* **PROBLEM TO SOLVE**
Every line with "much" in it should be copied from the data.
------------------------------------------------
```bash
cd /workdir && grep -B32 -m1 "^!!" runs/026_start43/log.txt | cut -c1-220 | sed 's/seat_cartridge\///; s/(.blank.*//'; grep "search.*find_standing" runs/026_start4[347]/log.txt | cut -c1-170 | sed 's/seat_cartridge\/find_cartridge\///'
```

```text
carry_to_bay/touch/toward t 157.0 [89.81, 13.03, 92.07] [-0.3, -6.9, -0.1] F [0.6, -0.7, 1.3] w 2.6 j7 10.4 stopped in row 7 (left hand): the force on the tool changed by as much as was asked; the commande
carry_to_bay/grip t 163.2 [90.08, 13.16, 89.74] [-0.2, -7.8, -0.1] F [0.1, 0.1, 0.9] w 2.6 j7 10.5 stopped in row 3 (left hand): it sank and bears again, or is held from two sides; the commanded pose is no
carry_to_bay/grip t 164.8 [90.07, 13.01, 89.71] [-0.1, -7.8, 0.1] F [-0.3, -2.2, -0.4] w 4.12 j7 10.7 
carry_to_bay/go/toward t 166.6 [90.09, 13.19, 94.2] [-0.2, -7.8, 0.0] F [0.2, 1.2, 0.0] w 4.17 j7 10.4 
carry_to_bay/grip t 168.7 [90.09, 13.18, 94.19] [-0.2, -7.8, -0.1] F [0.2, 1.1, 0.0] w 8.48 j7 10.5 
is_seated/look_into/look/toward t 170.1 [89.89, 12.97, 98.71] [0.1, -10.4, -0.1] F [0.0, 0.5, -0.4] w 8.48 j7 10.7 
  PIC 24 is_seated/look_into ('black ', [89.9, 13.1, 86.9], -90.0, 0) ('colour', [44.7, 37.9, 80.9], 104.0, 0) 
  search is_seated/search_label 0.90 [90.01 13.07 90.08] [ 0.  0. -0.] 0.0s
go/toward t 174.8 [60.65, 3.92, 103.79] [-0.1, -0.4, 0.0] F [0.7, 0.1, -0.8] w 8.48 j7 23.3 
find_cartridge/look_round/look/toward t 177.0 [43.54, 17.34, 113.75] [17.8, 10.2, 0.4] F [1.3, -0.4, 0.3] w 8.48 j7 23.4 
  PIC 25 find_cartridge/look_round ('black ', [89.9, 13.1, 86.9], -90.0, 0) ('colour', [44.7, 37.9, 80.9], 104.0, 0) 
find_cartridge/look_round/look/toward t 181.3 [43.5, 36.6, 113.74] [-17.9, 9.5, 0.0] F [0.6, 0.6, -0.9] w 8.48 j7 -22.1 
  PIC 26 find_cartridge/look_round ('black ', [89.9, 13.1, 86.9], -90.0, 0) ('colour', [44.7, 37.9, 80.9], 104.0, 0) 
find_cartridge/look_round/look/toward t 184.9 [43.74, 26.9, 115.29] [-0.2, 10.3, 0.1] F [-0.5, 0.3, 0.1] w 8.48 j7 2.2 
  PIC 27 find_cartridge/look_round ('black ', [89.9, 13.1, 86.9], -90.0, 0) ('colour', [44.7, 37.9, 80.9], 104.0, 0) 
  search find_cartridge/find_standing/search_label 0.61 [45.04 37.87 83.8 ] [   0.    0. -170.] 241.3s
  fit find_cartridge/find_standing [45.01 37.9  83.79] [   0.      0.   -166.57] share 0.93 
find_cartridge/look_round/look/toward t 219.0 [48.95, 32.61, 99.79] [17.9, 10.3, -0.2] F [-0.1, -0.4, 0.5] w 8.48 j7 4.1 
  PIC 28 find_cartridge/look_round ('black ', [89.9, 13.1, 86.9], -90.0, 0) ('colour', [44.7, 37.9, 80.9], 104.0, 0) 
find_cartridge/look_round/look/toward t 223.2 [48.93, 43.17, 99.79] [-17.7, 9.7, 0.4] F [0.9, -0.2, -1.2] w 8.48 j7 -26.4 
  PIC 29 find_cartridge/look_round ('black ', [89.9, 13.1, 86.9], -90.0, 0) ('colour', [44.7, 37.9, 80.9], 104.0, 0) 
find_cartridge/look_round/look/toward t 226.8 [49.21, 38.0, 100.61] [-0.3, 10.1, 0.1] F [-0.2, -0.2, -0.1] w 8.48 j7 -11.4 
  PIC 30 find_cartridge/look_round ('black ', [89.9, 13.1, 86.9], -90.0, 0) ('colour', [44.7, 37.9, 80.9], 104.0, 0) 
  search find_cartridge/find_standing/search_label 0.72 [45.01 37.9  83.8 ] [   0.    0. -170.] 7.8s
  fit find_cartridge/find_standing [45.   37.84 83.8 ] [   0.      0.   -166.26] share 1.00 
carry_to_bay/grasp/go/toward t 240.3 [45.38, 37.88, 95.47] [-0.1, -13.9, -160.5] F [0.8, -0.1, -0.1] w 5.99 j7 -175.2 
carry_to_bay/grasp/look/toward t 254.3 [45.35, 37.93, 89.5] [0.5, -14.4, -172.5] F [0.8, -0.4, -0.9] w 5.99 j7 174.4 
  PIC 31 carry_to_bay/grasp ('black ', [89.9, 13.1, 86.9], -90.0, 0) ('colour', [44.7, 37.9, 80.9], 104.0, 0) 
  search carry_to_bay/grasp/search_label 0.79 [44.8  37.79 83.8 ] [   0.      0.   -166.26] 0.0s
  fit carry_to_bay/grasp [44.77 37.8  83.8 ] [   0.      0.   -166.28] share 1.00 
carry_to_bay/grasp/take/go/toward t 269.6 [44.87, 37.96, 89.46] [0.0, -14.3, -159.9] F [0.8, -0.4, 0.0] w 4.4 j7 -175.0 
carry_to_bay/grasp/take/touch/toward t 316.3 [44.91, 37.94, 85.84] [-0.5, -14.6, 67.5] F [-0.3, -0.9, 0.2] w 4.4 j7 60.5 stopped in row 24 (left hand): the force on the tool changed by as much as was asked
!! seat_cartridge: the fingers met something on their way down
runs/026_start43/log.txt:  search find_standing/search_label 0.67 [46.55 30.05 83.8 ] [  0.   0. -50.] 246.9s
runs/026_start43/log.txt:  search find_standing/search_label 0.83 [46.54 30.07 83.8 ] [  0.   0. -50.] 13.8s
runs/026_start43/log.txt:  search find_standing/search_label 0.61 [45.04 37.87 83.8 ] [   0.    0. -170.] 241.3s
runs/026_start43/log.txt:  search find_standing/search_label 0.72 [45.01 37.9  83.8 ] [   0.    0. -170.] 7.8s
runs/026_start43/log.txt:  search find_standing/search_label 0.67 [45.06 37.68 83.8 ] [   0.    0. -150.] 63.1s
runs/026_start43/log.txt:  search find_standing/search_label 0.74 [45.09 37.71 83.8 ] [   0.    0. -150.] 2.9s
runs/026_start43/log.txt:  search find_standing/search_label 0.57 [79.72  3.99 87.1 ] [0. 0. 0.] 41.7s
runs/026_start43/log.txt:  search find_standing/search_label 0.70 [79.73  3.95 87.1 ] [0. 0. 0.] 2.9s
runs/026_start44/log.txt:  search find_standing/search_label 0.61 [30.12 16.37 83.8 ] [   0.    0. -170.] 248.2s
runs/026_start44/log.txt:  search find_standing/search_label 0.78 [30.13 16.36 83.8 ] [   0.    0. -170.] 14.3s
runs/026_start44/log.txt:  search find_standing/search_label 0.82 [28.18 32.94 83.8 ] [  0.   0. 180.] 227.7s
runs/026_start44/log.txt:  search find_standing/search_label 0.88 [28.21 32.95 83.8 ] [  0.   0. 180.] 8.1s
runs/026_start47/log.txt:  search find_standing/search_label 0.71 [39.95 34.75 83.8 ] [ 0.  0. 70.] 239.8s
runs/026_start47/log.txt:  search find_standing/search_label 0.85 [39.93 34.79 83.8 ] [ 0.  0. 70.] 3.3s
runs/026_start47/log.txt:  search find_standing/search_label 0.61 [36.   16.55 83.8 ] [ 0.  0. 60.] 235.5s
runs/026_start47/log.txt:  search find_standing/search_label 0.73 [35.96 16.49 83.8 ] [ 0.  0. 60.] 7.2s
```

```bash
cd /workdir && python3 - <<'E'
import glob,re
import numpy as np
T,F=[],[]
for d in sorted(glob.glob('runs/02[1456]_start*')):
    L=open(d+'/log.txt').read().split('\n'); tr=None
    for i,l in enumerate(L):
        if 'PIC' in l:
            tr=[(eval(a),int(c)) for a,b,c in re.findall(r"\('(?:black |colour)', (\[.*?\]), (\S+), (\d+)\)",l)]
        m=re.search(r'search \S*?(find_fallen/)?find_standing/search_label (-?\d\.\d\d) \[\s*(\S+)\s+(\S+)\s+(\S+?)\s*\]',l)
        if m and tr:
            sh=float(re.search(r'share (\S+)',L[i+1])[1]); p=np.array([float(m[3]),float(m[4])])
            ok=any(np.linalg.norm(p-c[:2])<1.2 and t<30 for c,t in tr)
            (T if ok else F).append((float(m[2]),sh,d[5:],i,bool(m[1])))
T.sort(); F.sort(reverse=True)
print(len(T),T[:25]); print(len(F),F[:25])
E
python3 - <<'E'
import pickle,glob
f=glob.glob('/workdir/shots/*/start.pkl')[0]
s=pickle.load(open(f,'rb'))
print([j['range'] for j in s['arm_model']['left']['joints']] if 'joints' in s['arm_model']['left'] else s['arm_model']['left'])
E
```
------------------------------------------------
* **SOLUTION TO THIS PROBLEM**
carry_to_bay/touch/toward t 157.0 [89.81, 13.03, 92.07] [-0.3, -6.9, -0.1] F [0.6, -0.7, 1.3] w 2.6 j7 10.4 stopped in row 7 (left hand): the force on the tool changed by as much as was asked; the commande
carry_to_bay/grasp/take/touch/toward t 316.3 [44.91, 37.94, 85.84] [-0.5, -14.6, 67.5] F [-0.3, -0.9, 0.2] w 4.4 j7 60.5 stopped in row 24 (left hand): the force on the tool changed by as much as was asked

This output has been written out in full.